In the opening moments of the first trailers for this movie, it was reasonable to assume it was the trailer for Alien: Covenant, rather than what it ended up being: Daniel Espinosa’s Life. The sixth film in Ridley Scott’s formidable franchise is due in cinemas less than two months from now, and the same basic scenario is in place: A crew of astronauts brings an unknown life form aboard their vessel, and their attempts to keep it quarantined quickly go belly up. That much was revealed in the Life trailer, and that was probably all we needed to know to set the course for a pretty familiar addition to a pretty familiar genre.
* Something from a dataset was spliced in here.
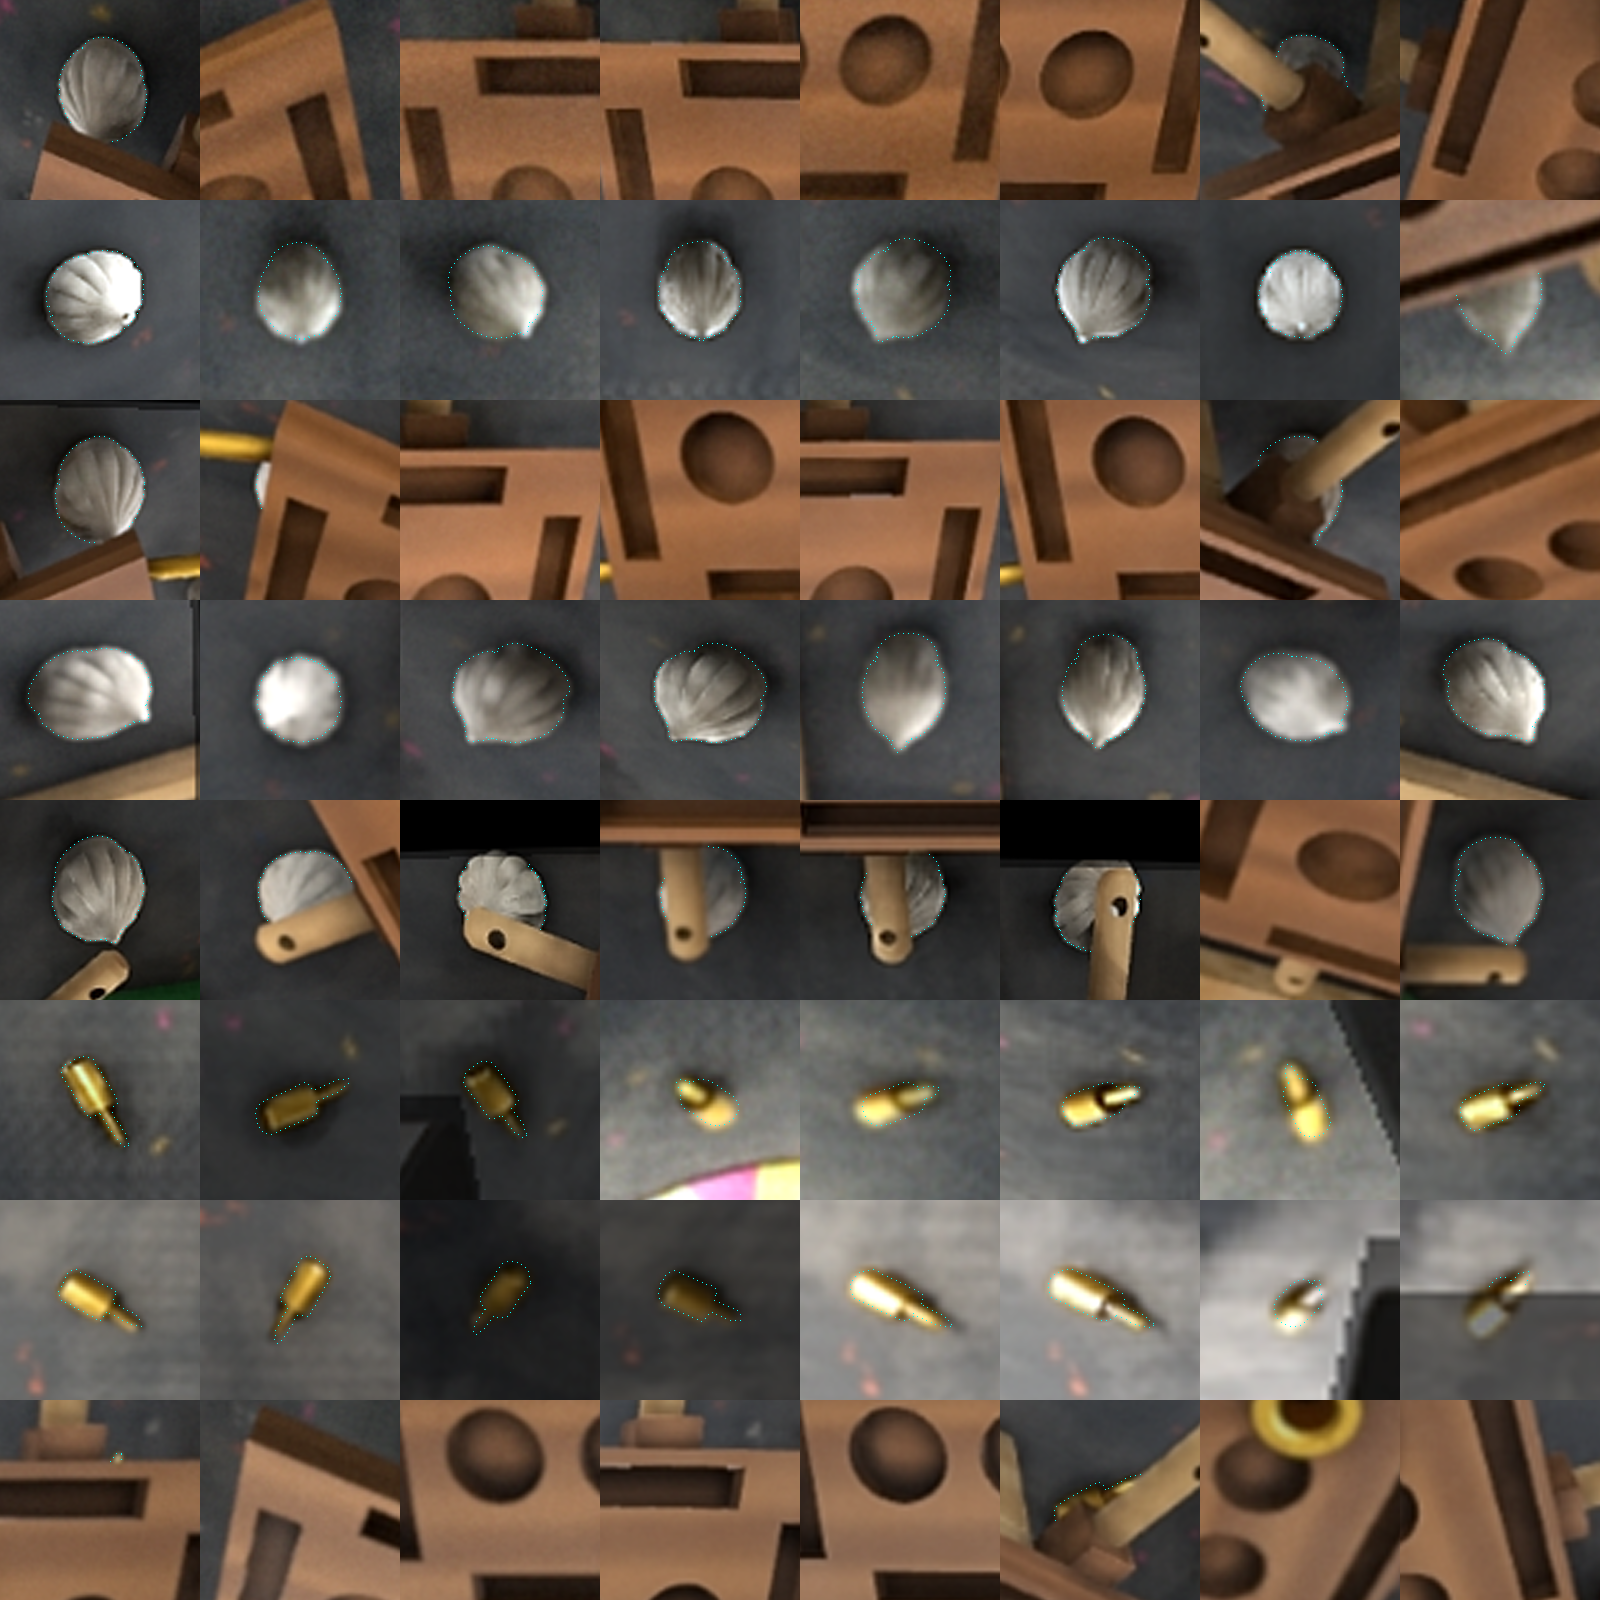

However many things Life does right, it still can’t pry the tentacles of its iconic predecessor from its face.
If there’s a second movie Life reminds you of, it’s Gravity. We’re living through a renaissance of quality movies set in outer space, and Life is not content merely to do the minimum necessary to bring geeks out in droves. Like Gravity, it too begins with a long take with an insanely high degree of difficulty, as Seamus McGarvey’s camera follows a crew through a serpentine space station as it readies itself to intercept a satellite infested with the alien spores. The camera somersaults around the ship, catching the actors upside down and back to front, assisted by no small amount of digital trickery. If only the ensuing movie had quite the same dimension.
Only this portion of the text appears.